Should I stop worrying about it?  Does this explain why I lie awake for hours every night?  Why do I have a compulsion to think round every aspect of a problem and a possible solution in advance, just so I have mental resources spare to react effectively to things that do crop up and can’t have been foreseen?

I used to say to the Sage in the days when I wore glasses for driving and constantly mislaid them, he might find it a bit of a trial to be married to me, but just think what a trial is was to actually be me.  Not that he complained.  Unfailingly polite, the Sage.

9 comments on “Z gets out the satnav again

  1. Liz

    Has the Sage completely given up driving?

    Expensive and inconvenient public transport is a long standing grievance of mine. Earlier this year, Sir Bruin used some of his inheritance money to buy me my own car and now I wonder how I did without it for so long. Car parking in Ipswich is expensive but it is still cheaper than the return bus fare into town and usually more convenient(but not at the moment due to the amount of roadworks). For the last 20 years, successive governments have banged on about getting the populace off the roads and onto public transport. Until public transport becomes more affordable and more convenient, people like me are going to continue to drive.
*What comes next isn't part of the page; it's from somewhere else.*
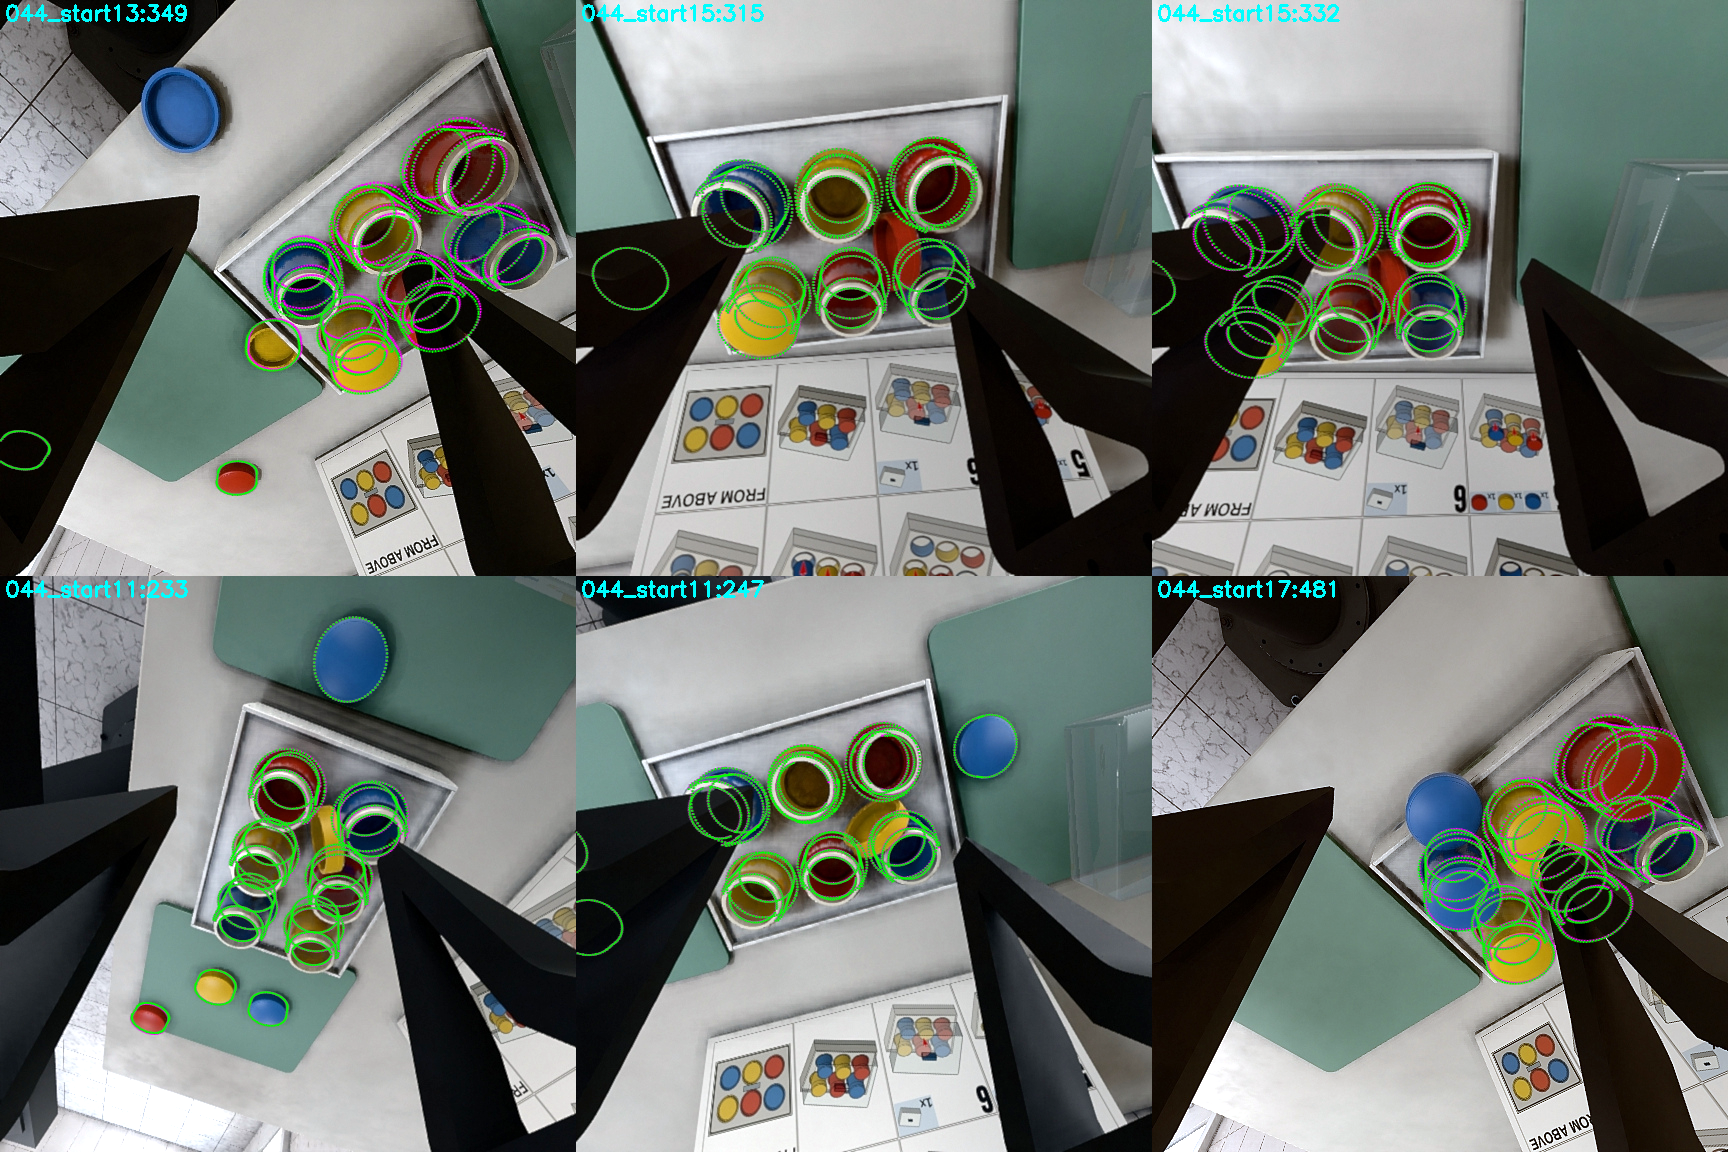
    I sympathise with the worrying and overthinking. I’ve learned to do less of both over the years.

    Reply
  2. Z

    Well, I like both, but all we’re going for is the meeting so it’ll just be a drive through central London which probably won’t be much fun. Weeza has volunteered to drive back.

    Yes, probably I will. Depends on the time of day of my appointment I expect. And I should be driving the next day – it’s my eyelid not my eye, so it’s just a matter of the anaesthetic wearing off. I hope.

    I love the unpredictability of Apple maps, Tim! I’m well up for a trip to Canada. In fact, I’m packing my passport Right Now.

    Not if he can help it, Liz, but he’s off-road until late January. And yes, to all you say. If you live/work in London you have no idea what it’s like to be anywhere else. I blogged a while ago that all MPs and all senior civil servants should be obliged to travel by public transport, or at least receive no reimbursement for car journeys. That’d improve things overnight.

    Reply
  3. Z

    I don’t mind reacting to things, I enjoy thinking on my feet and am good in a crisis, but I don’t like being wrong-footed by events that should have been foreseen and avoided. And when that happens I am inclined to try too hard to pre-empt everything.

    Reply
  4. mig

    We have laughable buses round here. It’s probably ok if you live near the town but we used to see one bus a week – we never saw it come back either, though I suppose it must have done. Now there aren’t any, our nearest bus stop is over a mile away and the buses give you just enough time between arriving and last one leaving to get to two or three shops if you run all the way. Ridiculous.

    Reply
  5. Z

    And when you drive into town, you’re treated as a pariah for cluttering up the streets. No wonder internet shopping is so popular.